Appendix A: Changes Made in Flame Angle Theory

Compared to the original publication of the flame angle theory by [16], the following changes were made: The turbulent macroscale is set to Λ = 0.5 h in order to account for symmetrically evolving flow structures at the burner exit. Furthermore, the global activation energy is defined as introduced in Appendix A. In order to compensate the effect on the turbulent burning velocity, the model constant C S is modified to 2.6. Apart from that, the flame generated turbulence correlation in Eq. 16 is here based on S l,0 instead of \(\overline {S}_{\text {l,s}}\) in order to stay closer to the original correlation proposed by [21] (cf. [16]). Therefore, the coefficients G 1G 3 had to be changed to obtain the same velocity fluctuations.
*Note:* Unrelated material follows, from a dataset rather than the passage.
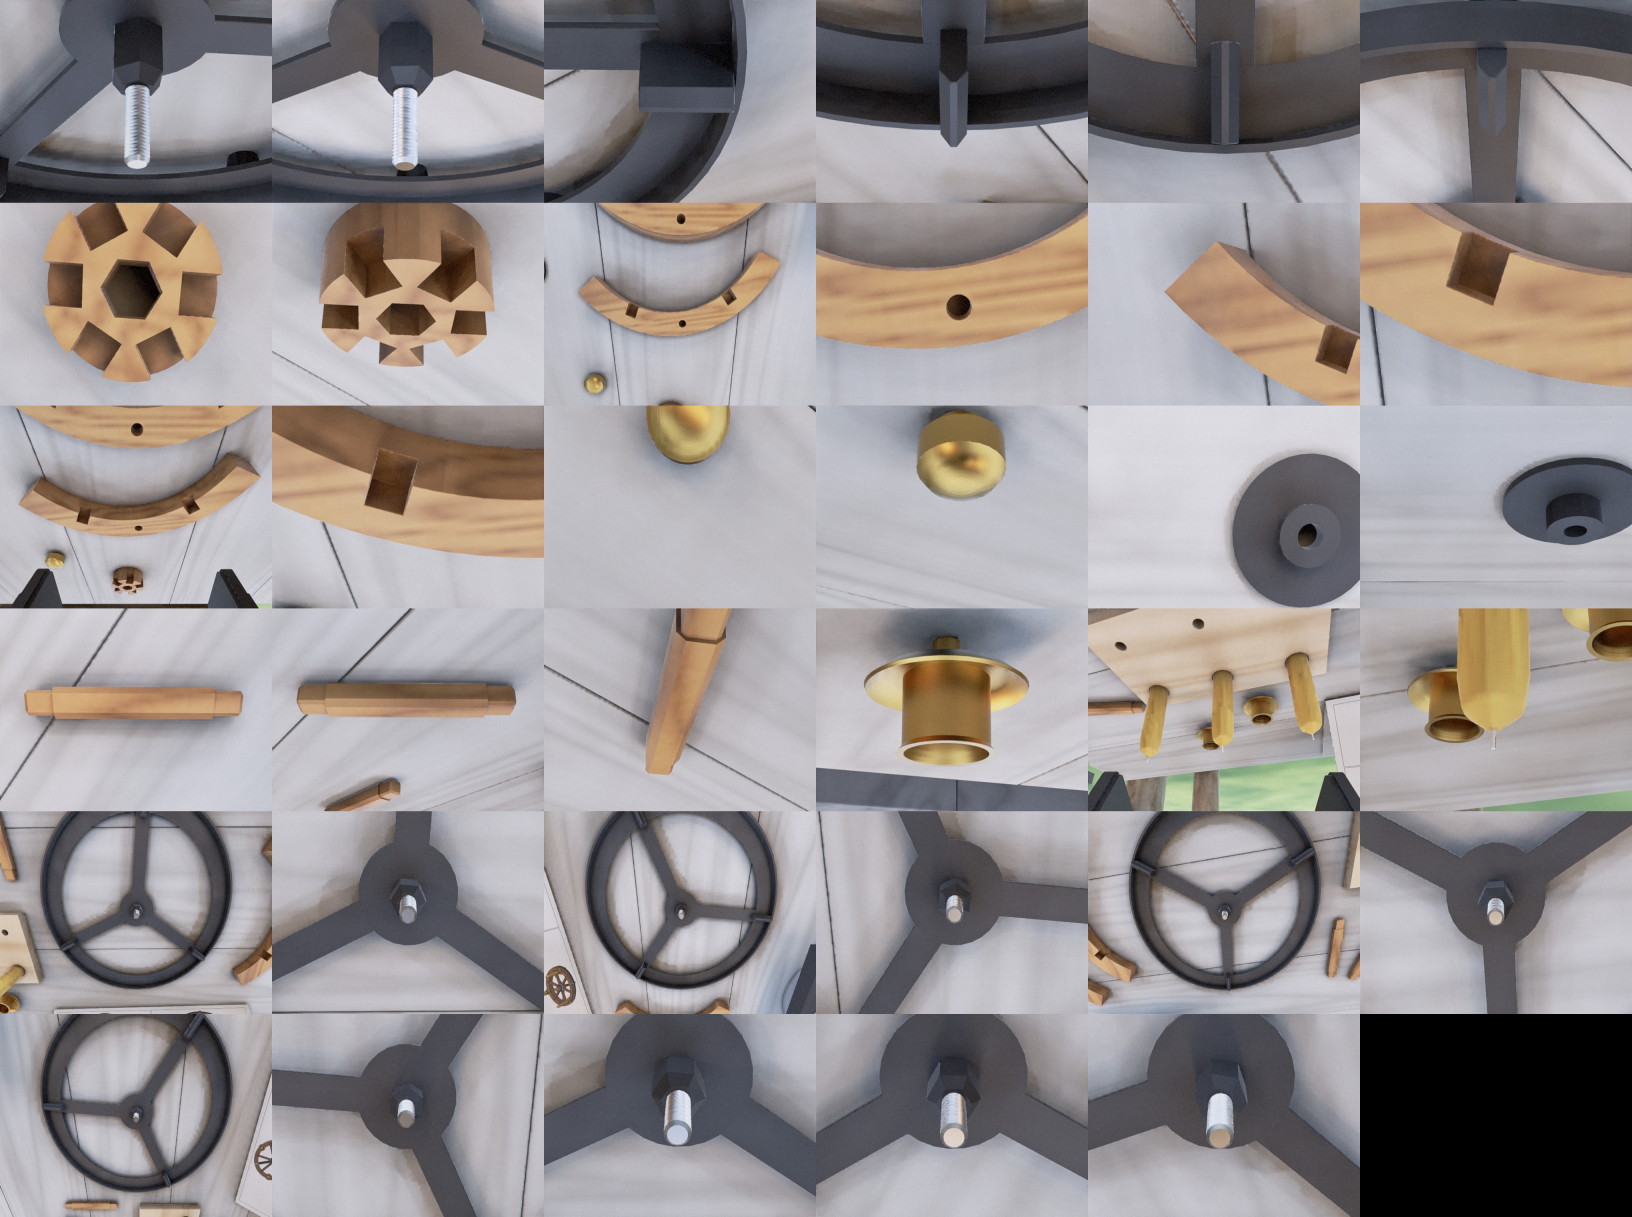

1.1 A.1 Unstretched laminar burning velocity

In this work, the unstretched laminar burning velocity at preheated and high pressure conditions is calculated from one-dimensional free flames in Cantera 2.2 [19] with the reaction mechanism of [20] instead of using the power law approach from [16]. The resulting unstretched burning velocities at atmospheric pressure are presented in Fig. 15. The experimental values by [22] used at ambient temperature are shown as well. It should be noted that at ϕ = 0.35 the burning velocity at 473 K seems low compared to the 293 K case. A reason might be the fact that S l,0 is underestimated by the free flame calculations at low equivalence ratios. This has to be kept in mind regarding the model validation in Section 3.2.

Fig. 15
figure 15

Unstretched laminar burning velocities at atmospheric pressure used in flame angle theory

1.2 A.2 Global activation energy

In [16], the global activation energy was defined based on calculated data given by [23] for ambient temperature and pressure. According to [23], the global activation energy can be defined as

$$ E=-2 R \frac{\partial \ln(\rho_{\text{u}} S_{\text{l},0})}{\partial(1/T_{\text{b}})} \, . $$
(27)

For an assumed adiabatic system the product temperature T b can be set to the adiabatic flame temperature T ad. A variation of adiabatic flame temperature is achieved by varying the amount of nitrogen dilution \(X_{\text {N}_{2}}\) in the reactants from \(X_{\text {N}_{2}, 1}=X_{\text {N}_{2},\text {air}}-{\Delta } X_{\text {N}_{2}}\) to \(X_{\text {N}_{2}, 2}=X_{\text {N}_{2},\text {air}}+{\Delta } X_{\text {N}_{2}}\). It is assumed that the partial derivative in Eq. 27 can be replaced by

$$ E=-2 R \frac{\ln(\rho_{\text{u}}(X_{\text{N}_{2}, 1}) S_{\text{l},0}(X_{\text{N}_{2}, 1}))-\ln(\rho_{\text{u}}(X_{\text{N}_{2}, 2}) S_{\text{l},0}(X_{\text{N}_{2}, 2}))}{1/T_{\text{ad}}(X_{\text{N}_{2}, 1})-1/T_{\text{ad}}(X_{\text{N}_{2}, 2})} \, . $$
(28)

The required mixture parameters can be calculated with Cantera 2.2 ([19]) and the reaction mechanism of [20] for hydrogen-air mixtures.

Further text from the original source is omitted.